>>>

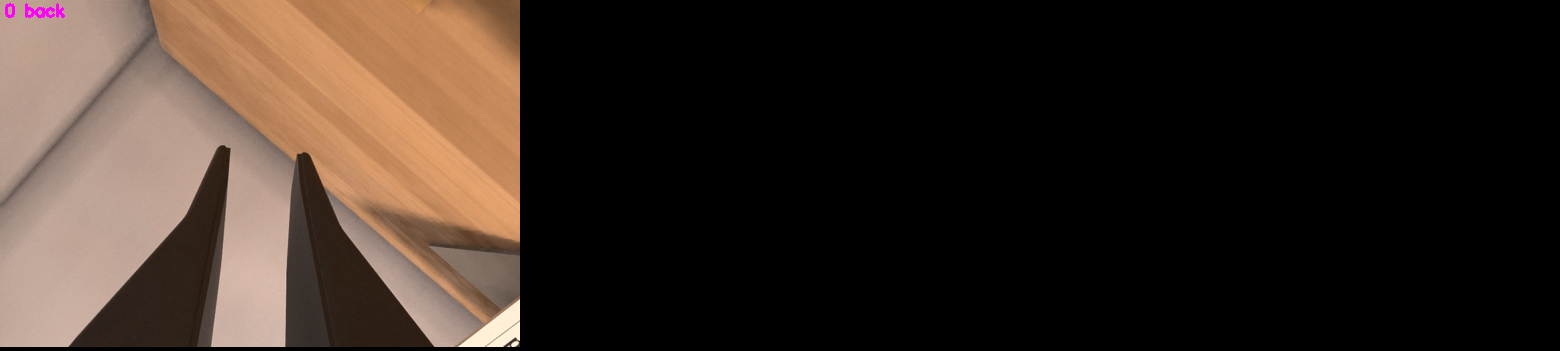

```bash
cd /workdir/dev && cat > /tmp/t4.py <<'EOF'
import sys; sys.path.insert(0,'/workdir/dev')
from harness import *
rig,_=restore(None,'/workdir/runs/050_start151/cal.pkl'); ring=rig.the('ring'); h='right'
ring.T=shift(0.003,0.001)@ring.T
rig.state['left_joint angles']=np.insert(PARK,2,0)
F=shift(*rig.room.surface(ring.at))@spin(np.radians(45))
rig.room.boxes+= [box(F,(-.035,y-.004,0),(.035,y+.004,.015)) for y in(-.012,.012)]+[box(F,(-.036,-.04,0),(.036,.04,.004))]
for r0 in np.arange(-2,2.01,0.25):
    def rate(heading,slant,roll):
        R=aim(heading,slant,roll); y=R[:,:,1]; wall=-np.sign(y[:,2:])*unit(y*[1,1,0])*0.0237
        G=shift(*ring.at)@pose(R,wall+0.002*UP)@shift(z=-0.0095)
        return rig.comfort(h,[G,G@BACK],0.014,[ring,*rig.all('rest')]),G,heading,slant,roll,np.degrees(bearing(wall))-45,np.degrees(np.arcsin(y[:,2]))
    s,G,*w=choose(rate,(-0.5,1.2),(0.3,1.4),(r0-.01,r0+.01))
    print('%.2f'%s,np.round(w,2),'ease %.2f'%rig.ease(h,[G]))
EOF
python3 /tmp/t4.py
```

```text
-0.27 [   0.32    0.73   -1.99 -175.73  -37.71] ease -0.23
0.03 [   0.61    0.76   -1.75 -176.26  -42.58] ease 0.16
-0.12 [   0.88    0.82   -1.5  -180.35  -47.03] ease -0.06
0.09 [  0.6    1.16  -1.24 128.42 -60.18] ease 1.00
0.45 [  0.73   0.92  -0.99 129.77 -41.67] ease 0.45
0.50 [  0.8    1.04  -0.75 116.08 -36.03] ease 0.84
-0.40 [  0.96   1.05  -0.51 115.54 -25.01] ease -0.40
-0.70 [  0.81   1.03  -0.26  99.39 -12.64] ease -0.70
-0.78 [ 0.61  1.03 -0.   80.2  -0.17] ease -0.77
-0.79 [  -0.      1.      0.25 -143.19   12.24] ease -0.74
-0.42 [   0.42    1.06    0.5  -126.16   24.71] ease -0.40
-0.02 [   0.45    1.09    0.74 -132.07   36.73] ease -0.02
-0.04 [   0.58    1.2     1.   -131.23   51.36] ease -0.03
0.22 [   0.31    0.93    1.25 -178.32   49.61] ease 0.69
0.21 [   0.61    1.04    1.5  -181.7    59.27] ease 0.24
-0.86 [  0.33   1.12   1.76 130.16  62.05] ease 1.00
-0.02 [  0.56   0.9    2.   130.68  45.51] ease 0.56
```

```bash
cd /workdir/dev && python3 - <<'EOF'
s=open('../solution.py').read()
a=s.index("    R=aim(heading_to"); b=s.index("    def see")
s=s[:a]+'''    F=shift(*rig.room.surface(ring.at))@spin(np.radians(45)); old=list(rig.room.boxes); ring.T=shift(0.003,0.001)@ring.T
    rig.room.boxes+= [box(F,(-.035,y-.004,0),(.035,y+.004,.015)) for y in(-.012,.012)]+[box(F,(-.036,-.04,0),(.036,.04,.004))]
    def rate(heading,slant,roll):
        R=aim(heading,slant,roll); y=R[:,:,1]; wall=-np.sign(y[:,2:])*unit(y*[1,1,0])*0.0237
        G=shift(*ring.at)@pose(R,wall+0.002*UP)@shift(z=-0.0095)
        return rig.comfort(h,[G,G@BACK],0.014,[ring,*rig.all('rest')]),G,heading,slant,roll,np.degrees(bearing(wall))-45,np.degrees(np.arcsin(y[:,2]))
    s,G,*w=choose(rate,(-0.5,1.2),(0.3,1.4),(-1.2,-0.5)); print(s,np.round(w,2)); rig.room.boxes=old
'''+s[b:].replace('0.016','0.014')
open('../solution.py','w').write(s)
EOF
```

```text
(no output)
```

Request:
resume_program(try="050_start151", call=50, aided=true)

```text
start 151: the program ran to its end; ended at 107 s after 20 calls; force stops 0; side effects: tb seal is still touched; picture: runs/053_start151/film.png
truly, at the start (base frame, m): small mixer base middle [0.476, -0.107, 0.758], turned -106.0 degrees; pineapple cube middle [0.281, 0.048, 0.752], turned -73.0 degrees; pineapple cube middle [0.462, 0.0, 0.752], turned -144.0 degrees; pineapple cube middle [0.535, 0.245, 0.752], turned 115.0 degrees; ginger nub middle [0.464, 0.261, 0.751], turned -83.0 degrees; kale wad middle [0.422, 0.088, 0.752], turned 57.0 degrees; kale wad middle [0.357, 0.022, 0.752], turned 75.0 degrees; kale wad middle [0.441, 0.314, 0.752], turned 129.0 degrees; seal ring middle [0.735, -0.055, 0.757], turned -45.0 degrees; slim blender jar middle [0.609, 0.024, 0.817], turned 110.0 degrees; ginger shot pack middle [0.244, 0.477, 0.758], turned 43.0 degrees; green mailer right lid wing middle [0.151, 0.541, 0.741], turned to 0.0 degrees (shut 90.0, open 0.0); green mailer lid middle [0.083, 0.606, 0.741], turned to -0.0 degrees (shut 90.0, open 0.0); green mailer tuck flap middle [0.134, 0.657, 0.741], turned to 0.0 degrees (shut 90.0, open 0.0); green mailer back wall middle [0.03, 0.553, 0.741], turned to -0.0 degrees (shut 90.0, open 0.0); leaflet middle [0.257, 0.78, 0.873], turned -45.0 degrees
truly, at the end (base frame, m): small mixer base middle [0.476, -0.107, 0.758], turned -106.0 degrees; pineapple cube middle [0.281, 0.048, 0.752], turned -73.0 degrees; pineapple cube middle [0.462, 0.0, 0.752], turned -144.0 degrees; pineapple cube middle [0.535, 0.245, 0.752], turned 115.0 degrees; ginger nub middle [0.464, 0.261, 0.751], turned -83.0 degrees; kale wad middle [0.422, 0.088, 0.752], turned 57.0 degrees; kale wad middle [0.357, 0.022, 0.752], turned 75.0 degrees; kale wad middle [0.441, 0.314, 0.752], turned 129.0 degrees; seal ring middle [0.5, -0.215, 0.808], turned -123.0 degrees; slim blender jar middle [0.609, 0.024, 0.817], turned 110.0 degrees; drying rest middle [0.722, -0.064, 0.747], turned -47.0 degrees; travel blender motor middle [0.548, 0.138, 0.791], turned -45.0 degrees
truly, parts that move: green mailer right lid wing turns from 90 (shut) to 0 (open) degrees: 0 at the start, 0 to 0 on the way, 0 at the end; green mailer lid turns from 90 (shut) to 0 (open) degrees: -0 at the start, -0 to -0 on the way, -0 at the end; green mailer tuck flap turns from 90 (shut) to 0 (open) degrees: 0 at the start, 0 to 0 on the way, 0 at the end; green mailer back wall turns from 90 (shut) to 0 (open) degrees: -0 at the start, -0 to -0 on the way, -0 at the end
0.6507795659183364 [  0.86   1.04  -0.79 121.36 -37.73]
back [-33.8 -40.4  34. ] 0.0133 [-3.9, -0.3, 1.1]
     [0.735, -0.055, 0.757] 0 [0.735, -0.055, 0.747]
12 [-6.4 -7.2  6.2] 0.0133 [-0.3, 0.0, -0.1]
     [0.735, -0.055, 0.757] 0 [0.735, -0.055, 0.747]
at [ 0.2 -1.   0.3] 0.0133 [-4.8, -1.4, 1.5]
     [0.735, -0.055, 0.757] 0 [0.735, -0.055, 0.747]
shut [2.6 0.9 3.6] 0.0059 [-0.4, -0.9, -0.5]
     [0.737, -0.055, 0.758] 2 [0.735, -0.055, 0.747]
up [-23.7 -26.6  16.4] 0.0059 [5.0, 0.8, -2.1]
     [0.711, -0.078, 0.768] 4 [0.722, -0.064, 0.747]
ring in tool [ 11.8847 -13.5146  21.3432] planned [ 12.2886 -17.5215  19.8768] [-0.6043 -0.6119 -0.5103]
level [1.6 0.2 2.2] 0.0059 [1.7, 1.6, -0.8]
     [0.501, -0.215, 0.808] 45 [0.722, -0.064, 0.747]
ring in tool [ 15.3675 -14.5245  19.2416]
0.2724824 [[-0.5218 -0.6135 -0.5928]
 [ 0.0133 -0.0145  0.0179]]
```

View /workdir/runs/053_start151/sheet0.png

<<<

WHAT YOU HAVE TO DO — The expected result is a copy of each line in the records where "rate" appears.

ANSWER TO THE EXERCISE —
    def rate(heading,slant,roll):
    s,G,*w=choose(rate,(-0.5,1.2),(0.3,1.4),(r0-.01,r0+.01))
    def rate(heading,slant,roll):
    s,G,*w=choose(rate,(-0.5,1.2),(0.3,1.4),(-1.2,-0.5)); print(s,np.round(w,2)); rig.room.boxes=old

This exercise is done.